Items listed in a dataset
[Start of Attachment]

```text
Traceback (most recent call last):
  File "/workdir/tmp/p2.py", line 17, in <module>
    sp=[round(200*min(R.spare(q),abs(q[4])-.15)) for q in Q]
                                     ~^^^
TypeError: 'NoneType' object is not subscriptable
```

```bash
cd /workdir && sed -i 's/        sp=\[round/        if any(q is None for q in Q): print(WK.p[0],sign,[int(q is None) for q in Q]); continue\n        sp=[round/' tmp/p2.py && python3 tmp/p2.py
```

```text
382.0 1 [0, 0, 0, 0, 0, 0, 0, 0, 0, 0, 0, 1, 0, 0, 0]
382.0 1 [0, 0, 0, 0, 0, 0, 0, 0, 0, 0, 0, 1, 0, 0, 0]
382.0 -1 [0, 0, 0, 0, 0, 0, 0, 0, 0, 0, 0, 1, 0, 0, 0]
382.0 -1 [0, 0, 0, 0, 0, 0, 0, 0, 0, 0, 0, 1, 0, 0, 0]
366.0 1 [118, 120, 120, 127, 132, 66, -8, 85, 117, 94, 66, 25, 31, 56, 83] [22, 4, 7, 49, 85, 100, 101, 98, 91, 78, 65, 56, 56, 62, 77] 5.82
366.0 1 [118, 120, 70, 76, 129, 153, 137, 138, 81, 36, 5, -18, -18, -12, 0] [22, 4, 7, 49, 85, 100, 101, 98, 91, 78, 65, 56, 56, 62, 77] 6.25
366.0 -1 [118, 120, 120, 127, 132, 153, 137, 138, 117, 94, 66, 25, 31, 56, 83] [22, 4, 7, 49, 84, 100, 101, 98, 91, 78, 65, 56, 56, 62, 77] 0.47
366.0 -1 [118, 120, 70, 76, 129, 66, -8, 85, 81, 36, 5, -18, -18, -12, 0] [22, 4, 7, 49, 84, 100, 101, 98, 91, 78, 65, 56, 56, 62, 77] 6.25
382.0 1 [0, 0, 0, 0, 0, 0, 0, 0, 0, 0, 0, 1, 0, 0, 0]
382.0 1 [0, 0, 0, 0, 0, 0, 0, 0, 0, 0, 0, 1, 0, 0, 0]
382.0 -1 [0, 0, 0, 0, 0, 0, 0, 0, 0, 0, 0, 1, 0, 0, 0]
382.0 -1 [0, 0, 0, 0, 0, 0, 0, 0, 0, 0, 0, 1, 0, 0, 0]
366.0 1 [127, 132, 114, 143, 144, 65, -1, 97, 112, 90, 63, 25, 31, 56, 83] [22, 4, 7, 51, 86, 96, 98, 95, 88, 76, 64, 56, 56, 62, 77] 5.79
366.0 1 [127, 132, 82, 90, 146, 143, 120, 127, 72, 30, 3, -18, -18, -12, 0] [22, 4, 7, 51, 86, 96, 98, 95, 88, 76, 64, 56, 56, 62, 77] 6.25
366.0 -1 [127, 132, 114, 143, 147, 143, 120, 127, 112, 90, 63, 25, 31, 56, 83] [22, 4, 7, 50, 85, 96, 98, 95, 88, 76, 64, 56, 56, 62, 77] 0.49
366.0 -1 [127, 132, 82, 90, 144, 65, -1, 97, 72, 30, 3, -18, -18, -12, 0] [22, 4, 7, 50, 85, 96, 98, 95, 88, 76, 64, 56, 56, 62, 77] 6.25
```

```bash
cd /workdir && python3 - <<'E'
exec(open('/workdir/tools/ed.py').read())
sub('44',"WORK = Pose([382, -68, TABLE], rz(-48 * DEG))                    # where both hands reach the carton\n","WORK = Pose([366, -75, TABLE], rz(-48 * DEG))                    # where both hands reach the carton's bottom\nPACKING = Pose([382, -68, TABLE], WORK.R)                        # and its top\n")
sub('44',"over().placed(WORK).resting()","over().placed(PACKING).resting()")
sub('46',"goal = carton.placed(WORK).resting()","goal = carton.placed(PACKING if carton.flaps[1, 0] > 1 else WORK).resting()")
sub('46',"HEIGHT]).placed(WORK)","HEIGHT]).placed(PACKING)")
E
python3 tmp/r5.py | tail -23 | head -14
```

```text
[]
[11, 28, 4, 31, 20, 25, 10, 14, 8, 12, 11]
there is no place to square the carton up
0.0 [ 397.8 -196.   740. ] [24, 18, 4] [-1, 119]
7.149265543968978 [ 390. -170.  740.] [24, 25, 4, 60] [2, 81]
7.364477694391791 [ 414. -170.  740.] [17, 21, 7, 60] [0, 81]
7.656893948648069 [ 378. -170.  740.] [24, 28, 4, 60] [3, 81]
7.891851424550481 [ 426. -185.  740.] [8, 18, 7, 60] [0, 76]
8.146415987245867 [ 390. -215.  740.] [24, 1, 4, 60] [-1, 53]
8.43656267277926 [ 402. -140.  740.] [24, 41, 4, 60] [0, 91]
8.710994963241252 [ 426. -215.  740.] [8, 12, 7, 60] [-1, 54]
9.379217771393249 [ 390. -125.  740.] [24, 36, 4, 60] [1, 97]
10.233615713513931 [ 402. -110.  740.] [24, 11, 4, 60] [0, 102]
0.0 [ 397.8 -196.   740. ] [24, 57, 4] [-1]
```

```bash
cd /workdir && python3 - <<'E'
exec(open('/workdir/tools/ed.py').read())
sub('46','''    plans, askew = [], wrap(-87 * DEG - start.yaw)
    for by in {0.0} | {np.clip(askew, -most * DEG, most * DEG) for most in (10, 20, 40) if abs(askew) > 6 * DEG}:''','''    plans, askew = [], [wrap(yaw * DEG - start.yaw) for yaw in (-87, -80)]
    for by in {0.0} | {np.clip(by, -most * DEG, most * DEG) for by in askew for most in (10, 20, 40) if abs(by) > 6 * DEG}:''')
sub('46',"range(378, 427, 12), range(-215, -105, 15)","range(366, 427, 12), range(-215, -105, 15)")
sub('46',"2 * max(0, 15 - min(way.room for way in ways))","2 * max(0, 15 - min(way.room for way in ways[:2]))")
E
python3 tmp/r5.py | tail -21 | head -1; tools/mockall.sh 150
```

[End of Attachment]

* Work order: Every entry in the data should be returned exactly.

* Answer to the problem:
```text
Traceback (most recent call last):
  File "/workdir/tmp/p2.py", line 17, in <module>
    sp=[round(200*min(R.spare(q),abs(q[4])-.15)) for q in Q]
                                     ~^^^
TypeError: 'NoneType' object is not subscriptable
```

```bash
cd /workdir && sed -i 's/        sp=\[round/        if any(q is None for q in Q): print(WK.p[0],sign,[int(q is None) for q in Q]); continue\n        sp=[round/' tmp/p2.py && python3 tmp/p2.py
```

```text
382.0 1 [0, 0, 0, 0, 0, 0, 0, 0, 0, 0, 0, 1, 0, 0, 0]
382.0 1 [0, 0, 0, 0, 0, 0, 0, 0, 0, 0, 0, 1, 0, 0, 0]
382.0 -1 [0, 0, 0, 0, 0, 0, 0, 0, 0, 0, 0, 1, 0, 0, 0]
382.0 -1 [0, 0, 0, 0, 0, 0, 0, 0, 0, 0, 0, 1, 0, 0, 0]
366.0 1 [118, 120, 120, 127, 132, 66, -8, 85, 117, 94, 66, 25, 31, 56, 83] [22, 4, 7, 49, 85, 100, 101, 98, 91, 78, 65, 56, 56, 62, 77] 5.82
366.0 1 [118, 120, 70, 76, 129, 153, 137, 138, 81, 36, 5, -18, -18, -12, 0] [22, 4, 7, 49, 85, 100, 101, 98, 91, 78, 65, 56, 56, 62, 77] 6.25
366.0 -1 [118, 120, 120, 127, 132, 153, 137, 138, 117, 94, 66, 25, 31, 56, 83] [22, 4, 7, 49, 84, 100, 101, 98, 91, 78, 65, 56, 56, 62, 77] 0.47
366.0 -1 [118, 120, 70, 76, 129, 66, -8, 85, 81, 36, 5, -18, -18, -12, 0] [22, 4, 7, 49, 84, 100, 101, 98, 91, 78, 65, 56, 56, 62, 77] 6.25
382.0 1 [0, 0, 0, 0, 0, 0, 0, 0, 0, 0, 0, 1, 0, 0, 0]
382.0 1 [0, 0, 0, 0, 0, 0, 0, 0, 0, 0, 0, 1, 0, 0, 0]
382.0 -1 [0, 0, 0, 0, 0, 0, 0, 0, 0, 0, 0, 1, 0, 0, 0]
382.0 -1 [0, 0, 0, 0, 0, 0, 0, 0, 0, 0, 0, 1, 0, 0, 0]
366.0 1 [127, 132, 114, 143, 144, 65, -1, 97, 112, 90, 63, 25, 31, 56, 83] [22, 4, 7, 51, 86, 96, 98, 95, 88, 76, 64, 56, 56, 62, 77] 5.79
366.0 1 [127, 132, 82, 90, 146, 143, 120, 127, 72, 30, 3, -18, -18, -12, 0] [22, 4, 7, 51, 86, 96, 98, 95, 88, 76, 64, 56, 56, 62, 77] 6.25
366.0 -1 [127, 132, 114, 143, 147, 143, 120, 127, 112, 90, 63, 25, 31, 56, 83] [22, 4, 7, 50, 85, 96, 98, 95, 88, 76, 64, 56, 56, 62, 77] 0.49
366.0 -1 [127, 132, 82, 90, 144, 65, -1, 97, 72, 30, 3, -18, -18, -12, 0] [22, 4, 7, 50, 85, 96, 98, 95, 88, 76, 64, 56, 56, 62, 77] 6.25
```

```bash
cd /workdir && python3 - <<'E'
exec(open('/workdir/tools/ed.py').read())
sub('44',"WORK = Pose([382, -68, TABLE], rz(-48 * DEG))                    # where both hands reach the carton\n","WORK = Pose([366, -75, TABLE], rz(-48 * DEG))                    # where both hands reach the carton's bottom\nPACKING = Pose([382, -68, TABLE], WORK.R)                        # and its top\n")
sub('44',"over().placed(WORK).resting()","over().placed(PACKING).resting()")
sub('46',"goal = carton.placed(WORK).resting()","goal = carton.placed(PACKING if carton.flaps[1, 0] > 1 else WORK).resting()")
sub('46',"HEIGHT]).placed(WORK)","HEIGHT]).placed(PACKING)")
E
python3 tmp/r5.py | tail -23 | head -14
```

```text
[]
[11, 28, 4, 31, 20, 25, 10, 14, 8, 12, 11]
there is no place to square the carton up
0.0 [ 397.8 -196.   740. ] [24, 18, 4] [-1, 119]
7.149265543968978 [ 390. -170.  740.] [24, 25, 4, 60] [2, 81]
7.364477694391791 [ 414. -170.  740.] [17, 21, 7, 60] [0, 81]
7.656893948648069 [ 378. -170.  740.] [24, 28, 4, 60] [3, 81]
7.891851424550481 [ 426. -185.  740.] [8, 18, 7, 60] [0, 76]
8.146415987245867 [ 390. -215.  740.] [24, 1, 4, 60] [-1, 53]
8.43656267277926 [ 402. -140.  740.] [24, 41, 4, 60] [0, 91]
8.710994963241252 [ 426. -215.  740.] [8, 12, 7, 60] [-1, 54]
9.379217771393249 [ 390. -125.  740.] [24, 36, 4, 60] [1, 97]
10.233615713513931 [ 402. -110.  740.] [24, 11, 4, 60] [0, 102]
0.0 [ 397.8 -196.   740. ] [24, 57, 4] [-1]
```

```bash
cd /workdir && python3 - <<'E'
exec(open('/workdir/tools/ed.py').read())
sub('46','''    plans, askew = [], wrap(-87 * DEG - start.yaw)
    for by in {0.0} | {np.clip(askew, -most * DEG, most * DEG) for most in (10, 20, 40) if abs(askew) > 6 * DEG}:''','''    plans, askew = [], [wrap(yaw * DEG - start.yaw) for yaw in (-87, -80)]
    for by in {0.0} | {np.clip(by, -most * DEG, most * DEG) for by in askew for most in (10, 20, 40) if abs(by) > 6 * DEG}:''')
sub('46',"range(378, 427, 12), range(-215, -105, 15)","range(366, 427, 12), range(-215, -105, 15)")
sub('46',"2 * max(0, 15 - min(way.room for way in ways))","2 * max(0, 15 - min(way.room for way in ways[:2]))")
E
python3 tmp/r5.py | tail -21 | head -1; tools/mockall.sh 150
```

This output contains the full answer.